Gwern has a great book review on this one: https://gwern.net/review/book#dont-sleep-there-are-snakes-everett-2008. The ending of Gwern's review brings up probably the best theory I have read to explain the Pirahã, although I would put it more bluntly: maybe they are just extremely inbred and very dumb. They can't plan for the future the way some children cannot plan for the future. They cannot learn how to count to ten, because that is too complicated for them.

The *New Yorker* article (cited by Gwern and found here https://www.newyorker.com/magazine/2007/04/16/the-interpreter-2) also implies that the Pirahã are really dumb.
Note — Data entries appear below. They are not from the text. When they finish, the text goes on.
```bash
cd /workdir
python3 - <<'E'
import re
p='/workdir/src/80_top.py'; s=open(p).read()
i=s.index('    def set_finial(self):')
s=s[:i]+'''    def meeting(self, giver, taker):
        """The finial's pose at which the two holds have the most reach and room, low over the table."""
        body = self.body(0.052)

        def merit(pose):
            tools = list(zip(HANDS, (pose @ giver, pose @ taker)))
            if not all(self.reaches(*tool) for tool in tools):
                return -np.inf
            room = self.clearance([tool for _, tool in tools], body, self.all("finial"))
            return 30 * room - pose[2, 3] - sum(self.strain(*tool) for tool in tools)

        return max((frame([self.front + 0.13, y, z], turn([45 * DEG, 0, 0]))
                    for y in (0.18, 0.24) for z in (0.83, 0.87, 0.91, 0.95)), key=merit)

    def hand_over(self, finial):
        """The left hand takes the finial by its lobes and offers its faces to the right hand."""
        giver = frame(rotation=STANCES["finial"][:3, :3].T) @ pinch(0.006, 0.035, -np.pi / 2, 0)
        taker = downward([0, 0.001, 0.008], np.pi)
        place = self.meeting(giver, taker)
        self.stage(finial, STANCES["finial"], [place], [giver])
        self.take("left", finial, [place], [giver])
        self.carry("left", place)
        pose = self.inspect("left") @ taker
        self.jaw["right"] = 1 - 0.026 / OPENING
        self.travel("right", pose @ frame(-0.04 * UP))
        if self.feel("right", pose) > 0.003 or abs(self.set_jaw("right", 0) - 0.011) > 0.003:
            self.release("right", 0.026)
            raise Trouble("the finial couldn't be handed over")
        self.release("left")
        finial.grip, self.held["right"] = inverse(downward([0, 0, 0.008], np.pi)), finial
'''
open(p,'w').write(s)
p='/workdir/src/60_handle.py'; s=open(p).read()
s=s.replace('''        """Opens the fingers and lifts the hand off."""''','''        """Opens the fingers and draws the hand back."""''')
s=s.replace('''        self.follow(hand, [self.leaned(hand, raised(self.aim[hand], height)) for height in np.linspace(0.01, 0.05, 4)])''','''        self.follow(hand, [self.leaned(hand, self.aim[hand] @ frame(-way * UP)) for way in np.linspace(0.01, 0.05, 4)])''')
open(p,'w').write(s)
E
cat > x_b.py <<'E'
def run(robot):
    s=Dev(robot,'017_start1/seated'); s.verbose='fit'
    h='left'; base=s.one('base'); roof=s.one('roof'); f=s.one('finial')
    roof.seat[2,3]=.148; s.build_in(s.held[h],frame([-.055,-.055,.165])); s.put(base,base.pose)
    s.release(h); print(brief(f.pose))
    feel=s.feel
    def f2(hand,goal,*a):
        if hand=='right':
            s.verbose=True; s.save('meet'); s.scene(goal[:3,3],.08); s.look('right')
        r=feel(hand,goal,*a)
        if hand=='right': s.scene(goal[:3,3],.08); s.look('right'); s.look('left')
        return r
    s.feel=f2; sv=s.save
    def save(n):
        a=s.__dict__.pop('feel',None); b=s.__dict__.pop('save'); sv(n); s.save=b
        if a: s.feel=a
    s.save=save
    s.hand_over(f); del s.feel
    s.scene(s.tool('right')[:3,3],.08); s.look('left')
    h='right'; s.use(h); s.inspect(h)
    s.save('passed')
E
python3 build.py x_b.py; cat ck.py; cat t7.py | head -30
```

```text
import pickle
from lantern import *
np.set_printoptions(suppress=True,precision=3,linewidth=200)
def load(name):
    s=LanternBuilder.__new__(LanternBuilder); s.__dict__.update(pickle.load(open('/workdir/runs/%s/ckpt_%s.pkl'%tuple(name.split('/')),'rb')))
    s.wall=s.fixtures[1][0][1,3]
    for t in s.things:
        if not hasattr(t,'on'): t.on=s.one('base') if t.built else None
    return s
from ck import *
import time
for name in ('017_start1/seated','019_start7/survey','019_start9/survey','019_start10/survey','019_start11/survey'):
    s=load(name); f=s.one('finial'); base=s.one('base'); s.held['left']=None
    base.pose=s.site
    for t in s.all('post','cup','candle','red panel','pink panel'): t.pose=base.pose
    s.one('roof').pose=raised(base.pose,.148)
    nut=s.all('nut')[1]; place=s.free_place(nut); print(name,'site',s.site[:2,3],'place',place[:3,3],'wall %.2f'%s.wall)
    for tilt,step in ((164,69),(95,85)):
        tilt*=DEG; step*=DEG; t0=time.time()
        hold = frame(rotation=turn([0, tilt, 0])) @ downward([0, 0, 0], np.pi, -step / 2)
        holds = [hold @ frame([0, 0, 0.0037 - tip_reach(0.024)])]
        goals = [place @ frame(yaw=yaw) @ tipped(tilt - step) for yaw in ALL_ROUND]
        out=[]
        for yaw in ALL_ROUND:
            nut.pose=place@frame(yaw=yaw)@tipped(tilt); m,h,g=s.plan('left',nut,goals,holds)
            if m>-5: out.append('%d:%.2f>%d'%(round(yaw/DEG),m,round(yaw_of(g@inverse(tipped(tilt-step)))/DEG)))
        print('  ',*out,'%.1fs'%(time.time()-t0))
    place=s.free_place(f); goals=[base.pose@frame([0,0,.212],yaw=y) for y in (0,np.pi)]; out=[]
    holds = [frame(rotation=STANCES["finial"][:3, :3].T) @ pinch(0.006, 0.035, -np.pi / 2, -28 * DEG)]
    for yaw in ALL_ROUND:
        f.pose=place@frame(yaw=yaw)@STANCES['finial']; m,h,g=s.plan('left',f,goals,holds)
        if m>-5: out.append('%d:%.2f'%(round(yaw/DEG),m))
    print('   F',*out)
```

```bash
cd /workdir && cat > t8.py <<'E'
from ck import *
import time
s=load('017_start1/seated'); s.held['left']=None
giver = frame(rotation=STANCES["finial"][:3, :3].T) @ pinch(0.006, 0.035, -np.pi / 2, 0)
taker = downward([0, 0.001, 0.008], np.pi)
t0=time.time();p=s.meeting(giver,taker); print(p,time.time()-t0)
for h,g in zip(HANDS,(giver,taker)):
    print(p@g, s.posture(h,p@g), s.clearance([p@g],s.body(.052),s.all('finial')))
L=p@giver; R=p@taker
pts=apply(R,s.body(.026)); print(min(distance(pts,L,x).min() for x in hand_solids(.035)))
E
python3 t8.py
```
An evolutionary biologist, William Tecumseh Fitch (yes, he is a direct descendant of the American Civil War general), traveled down there to test the Pirahã, and he had a lot of problems getting them to pass basic grammar test which apparently even all monkeys tested could pass. According to the article, Fitch eventually found one sixteen-year-old who could pass the test. I cannot figure out from Fitch's Google Scholar page where he wrote up these results--maybe they're buried somewhere.

Getting genetic samples of the Pirahã would clarify how inbred they are, and it would at least partly let us guess their genetic IQ, insofar as we can use one of those fancy polygenic scores for educational attainment/cognitive ability to estimate it. I also would like to see someone replicate Everett's work (Margaret Mead's fieldwork did not replicate). Even the *New Yorker* journalist had to rely on Everett's translations.

Per Wikipedia, "[Everett] says that he was having serious doubts by 1982 and had abandoned all faith by 1985." And wouldn't you know it, he completed his masters thesis in 1980 and PhD in 1983 in linguistics under a Brazilian-French advisor. His thesis provided "a detailed detailed Chomskyan analysis of Pirahã." Anyways, it sounds like he begins to reject his faith as a Brazilian graduate student in a (presumably) atheistic/secular atmosphere.

Incredibly, Everett is an avowed defender of the blank state.